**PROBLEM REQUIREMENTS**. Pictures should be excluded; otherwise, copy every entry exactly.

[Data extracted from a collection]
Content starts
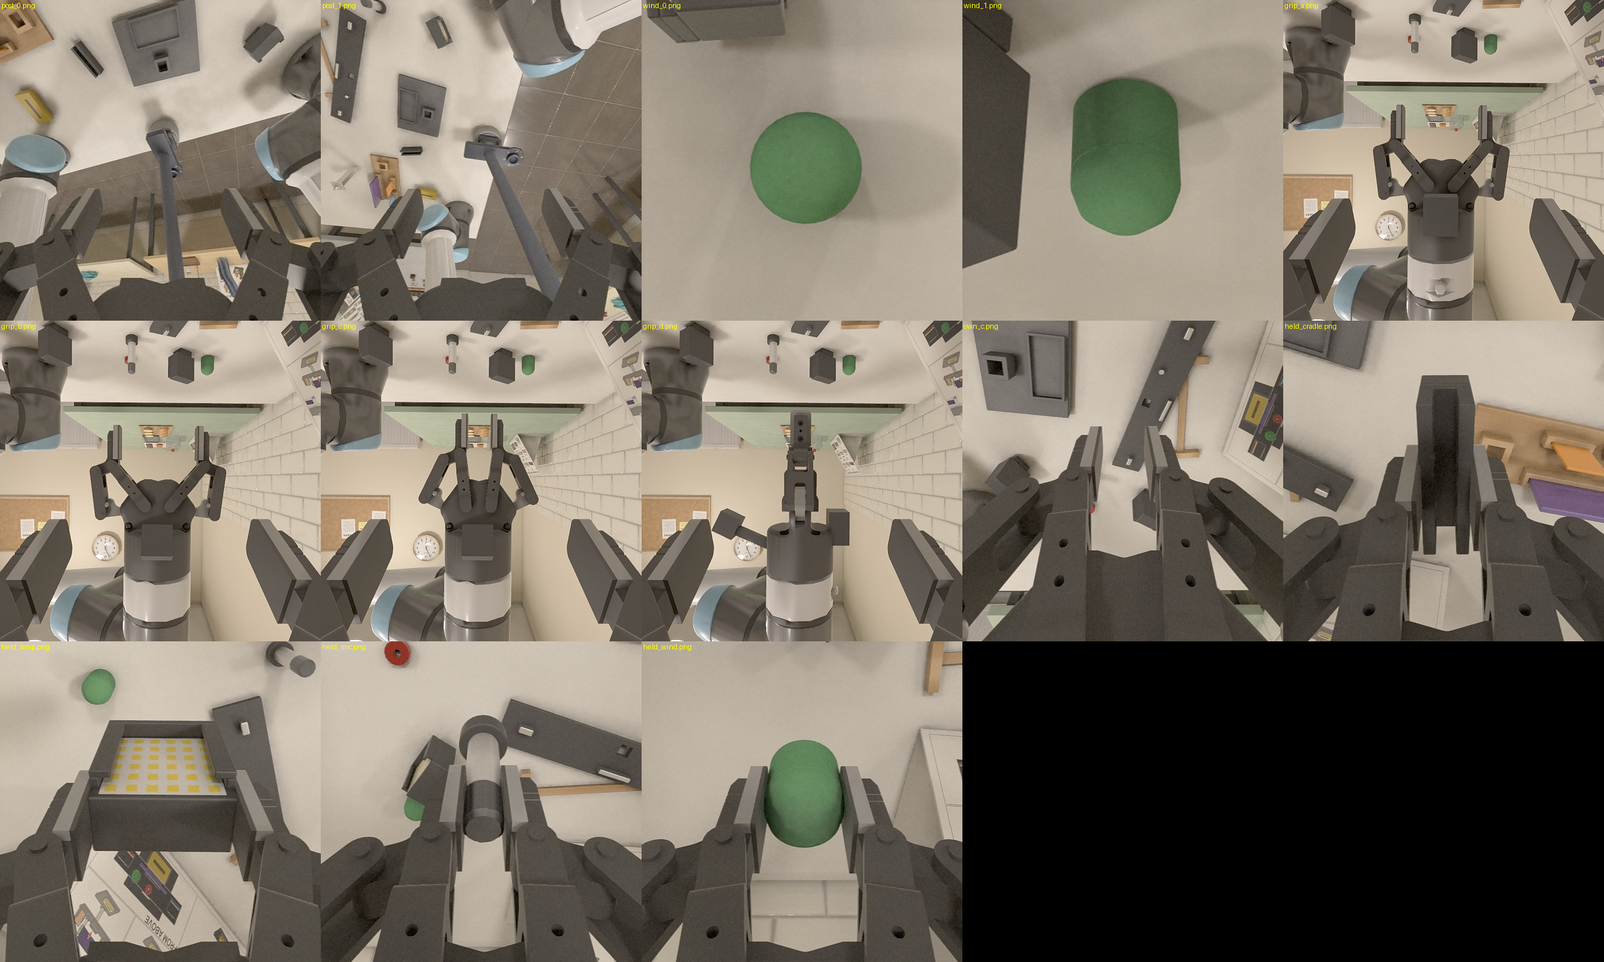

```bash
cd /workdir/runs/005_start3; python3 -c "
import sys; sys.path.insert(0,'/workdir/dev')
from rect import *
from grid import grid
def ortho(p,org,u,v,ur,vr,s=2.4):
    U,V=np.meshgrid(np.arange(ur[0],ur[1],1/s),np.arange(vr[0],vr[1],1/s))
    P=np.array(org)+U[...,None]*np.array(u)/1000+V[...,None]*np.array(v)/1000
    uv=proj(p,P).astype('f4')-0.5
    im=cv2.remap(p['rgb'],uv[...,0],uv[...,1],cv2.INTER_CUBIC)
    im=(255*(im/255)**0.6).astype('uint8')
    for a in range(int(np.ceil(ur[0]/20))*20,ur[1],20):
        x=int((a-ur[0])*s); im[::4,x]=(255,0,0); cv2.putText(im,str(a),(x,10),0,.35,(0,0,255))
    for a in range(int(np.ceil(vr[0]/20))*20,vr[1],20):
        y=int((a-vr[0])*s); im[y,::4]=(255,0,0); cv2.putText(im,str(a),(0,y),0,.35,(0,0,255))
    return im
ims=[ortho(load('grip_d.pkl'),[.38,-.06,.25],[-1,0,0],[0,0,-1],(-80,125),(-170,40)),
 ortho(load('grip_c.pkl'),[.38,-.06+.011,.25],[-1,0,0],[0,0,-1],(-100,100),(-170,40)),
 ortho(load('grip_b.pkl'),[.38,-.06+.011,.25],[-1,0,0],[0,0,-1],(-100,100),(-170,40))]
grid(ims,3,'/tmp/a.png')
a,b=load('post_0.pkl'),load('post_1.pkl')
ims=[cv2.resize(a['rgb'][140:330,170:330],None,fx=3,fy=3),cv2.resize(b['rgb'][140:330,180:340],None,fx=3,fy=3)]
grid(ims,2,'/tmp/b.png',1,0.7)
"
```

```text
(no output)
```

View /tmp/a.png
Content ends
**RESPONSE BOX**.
```bash
cd /workdir/runs/005_start3; python3 -c "
import sys; sys.path.insert(0,'/workdir/dev')
from rect import *
from grid import grid
def ortho(p,org,u,v,ur,vr,s=2.4):
    U,V=np.meshgrid(np.arange(ur[0],ur[1],1/s),np.arange(vr[0],vr[1],1/s))
    P=np.array(org)+U[...,None]*np.array(u)/1000+V[...,None]*np.array(v)/1000
    uv=proj(p,P).astype('f4')-0.5
    im=cv2.remap(p['rgb'],uv[...,0],uv[...,1],cv2.INTER_CUBIC)
    im=(255*(im/255)**0.6).astype('uint8')
    for a in range(int(np.ceil(ur[0]/20))*20,ur[1],20):
        x=int((a-ur[0])*s); im[::4,x]=(255,0,0); cv2.putText(im,str(a),(x,10),0,.35,(0,0,255))
    for a in range(int(np.ceil(vr[0]/20))*20,vr[1],20):
        y=int((a-vr[0])*s); im[y,::4]=(255,0,0); cv2.putText(im,str(a),(0,y),0,.35,(0,0,255))
    return im
ims=[ortho(load('grip_d.pkl'),[.38,-.06,.25],[-1,0,0],[0,0,-1],(-80,125),(-170,40)),
 ortho(load('grip_c.pkl'),[.38,-.06+.011,.25],[-1,0,0],[0,0,-1],(-100,100),(-170,40)),
 ortho(load('grip_b.pkl'),[.38,-.06+.011,.25],[-1,0,0],[0,0,-1],(-100,100),(-170,40))]
grid(ims,3,'/tmp/a.png')
a,b=load('post_0.pkl'),load('post_1.pkl')
ims=[cv2.resize(a['rgb'][140:330,170:330],None,fx=3,fy=3),cv2.resize(b['rgb'][140:330,180:340],None,fx=3,fy=3)]
grid(ims,2,'/tmp/b.png',1,0.7)
"
```

```text
(no output)
```

View /tmp/a.png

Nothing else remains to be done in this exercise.